There is a particular kind of afternoon I keep returning to. A table near a window. Something warm in a cup. Outside, the light does what light does in the hour before it gives up — turning everything slightly golden, slightly borrowed. I am reading, or pretending to. I am paying attention to the world, which is the same thing.

This is where the Gazette begins. Not in a mission statement or an editorial brief, but in that quality of attention — the kind that notices how a dish arrives before you taste it, that lingers over a sentence because of the way it was arranged, that stands in front of a painting long enough for the painting to speak back.

I have spent years collecting these moments. In restaurants where the cooking felt like an argument for staying alive. In bookshops that smelled of dust and possibility. In cities, I arrived tired and left changed. What I was collecting, I now understand, was a way of being in the world — curious, unhurried, awake to what things mean beyond what they are.

The Ghannouj Gazette is an attempt to write that down.
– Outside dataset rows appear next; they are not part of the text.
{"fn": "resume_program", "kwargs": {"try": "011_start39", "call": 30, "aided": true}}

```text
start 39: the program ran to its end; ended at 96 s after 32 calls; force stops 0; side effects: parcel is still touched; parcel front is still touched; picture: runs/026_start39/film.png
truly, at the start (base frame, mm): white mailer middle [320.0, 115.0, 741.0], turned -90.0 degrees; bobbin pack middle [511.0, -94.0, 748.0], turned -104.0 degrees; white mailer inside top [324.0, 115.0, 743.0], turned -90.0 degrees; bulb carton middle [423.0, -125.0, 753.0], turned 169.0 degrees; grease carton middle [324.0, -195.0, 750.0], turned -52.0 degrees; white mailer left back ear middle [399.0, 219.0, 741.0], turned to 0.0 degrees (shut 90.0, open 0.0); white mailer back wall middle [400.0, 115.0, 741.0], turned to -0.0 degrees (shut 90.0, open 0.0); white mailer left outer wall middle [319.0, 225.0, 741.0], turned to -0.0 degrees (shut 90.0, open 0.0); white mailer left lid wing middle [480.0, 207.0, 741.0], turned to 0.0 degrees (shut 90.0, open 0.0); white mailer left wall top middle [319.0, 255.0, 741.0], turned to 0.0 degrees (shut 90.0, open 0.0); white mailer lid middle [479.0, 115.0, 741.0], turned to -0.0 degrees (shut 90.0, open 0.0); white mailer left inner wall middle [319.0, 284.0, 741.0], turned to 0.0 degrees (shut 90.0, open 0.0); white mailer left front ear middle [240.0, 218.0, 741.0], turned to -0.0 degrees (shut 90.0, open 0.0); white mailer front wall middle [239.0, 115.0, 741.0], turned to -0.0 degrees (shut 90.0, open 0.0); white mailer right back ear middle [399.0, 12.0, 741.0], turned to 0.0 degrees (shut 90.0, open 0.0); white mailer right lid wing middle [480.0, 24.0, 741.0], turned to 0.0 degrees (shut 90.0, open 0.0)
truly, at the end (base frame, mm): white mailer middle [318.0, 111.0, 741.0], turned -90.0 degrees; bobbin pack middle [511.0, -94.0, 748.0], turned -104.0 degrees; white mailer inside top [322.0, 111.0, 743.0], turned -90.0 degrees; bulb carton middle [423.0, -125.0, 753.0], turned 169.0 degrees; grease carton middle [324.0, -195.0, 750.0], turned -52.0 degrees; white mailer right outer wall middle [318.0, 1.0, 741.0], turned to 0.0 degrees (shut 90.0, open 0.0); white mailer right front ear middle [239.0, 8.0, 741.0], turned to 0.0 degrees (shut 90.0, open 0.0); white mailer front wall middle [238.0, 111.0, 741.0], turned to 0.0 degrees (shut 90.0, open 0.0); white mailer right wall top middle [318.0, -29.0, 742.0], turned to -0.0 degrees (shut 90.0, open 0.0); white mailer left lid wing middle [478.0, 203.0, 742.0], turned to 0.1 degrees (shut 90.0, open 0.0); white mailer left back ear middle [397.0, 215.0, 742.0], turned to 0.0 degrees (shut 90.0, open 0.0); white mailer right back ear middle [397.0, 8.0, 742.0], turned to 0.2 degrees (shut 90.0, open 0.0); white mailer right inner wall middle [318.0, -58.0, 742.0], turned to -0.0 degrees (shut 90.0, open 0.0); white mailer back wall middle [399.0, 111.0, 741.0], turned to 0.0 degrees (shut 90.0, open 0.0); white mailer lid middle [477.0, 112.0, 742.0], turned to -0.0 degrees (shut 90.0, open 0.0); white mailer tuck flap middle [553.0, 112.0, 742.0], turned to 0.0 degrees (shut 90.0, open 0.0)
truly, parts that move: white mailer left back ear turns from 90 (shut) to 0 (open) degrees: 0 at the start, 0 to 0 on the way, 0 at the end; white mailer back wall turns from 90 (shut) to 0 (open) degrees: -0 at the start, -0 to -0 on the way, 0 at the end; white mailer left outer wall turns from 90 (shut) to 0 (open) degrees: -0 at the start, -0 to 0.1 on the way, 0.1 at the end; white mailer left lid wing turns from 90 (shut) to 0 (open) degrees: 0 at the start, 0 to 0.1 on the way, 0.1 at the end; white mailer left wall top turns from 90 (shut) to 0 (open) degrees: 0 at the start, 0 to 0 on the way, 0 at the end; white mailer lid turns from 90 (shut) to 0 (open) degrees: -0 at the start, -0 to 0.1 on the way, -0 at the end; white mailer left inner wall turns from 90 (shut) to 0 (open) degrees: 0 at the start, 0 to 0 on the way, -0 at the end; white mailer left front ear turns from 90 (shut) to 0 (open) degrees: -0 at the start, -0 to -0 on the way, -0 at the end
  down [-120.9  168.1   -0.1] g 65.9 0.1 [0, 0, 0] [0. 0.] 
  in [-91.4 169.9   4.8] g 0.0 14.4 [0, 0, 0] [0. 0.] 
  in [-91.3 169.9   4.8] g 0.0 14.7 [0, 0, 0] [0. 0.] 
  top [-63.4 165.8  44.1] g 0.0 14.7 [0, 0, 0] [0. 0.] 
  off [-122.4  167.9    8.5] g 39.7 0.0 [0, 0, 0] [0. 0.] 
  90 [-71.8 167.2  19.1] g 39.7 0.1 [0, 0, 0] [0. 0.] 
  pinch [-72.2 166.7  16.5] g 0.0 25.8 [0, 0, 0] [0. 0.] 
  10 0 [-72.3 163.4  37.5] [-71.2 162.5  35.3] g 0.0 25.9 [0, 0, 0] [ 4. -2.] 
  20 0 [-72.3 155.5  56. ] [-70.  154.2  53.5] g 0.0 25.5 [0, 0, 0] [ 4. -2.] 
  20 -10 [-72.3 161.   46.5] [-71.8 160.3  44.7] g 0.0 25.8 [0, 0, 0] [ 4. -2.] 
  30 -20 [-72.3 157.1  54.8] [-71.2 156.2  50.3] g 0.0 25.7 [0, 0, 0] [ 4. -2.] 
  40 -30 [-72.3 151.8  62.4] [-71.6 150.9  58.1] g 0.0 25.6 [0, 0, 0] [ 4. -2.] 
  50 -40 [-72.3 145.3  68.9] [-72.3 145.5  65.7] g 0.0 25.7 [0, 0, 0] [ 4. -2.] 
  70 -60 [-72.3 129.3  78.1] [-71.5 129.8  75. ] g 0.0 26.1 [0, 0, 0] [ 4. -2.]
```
You will find here writing about food — not as a recipe or instruction, but as memory and meaning. Writing about books that changed how I see. Objects that carry the weight of where they came from. Letters from wherever I happen to be. Stories from history that explain the present in ways the present cannot quite manage on its own.

This is not a publication about everything. It is about the things that reward close attention. The meal, the shelf, the journey, the room. The kind of culture that does not announce itself.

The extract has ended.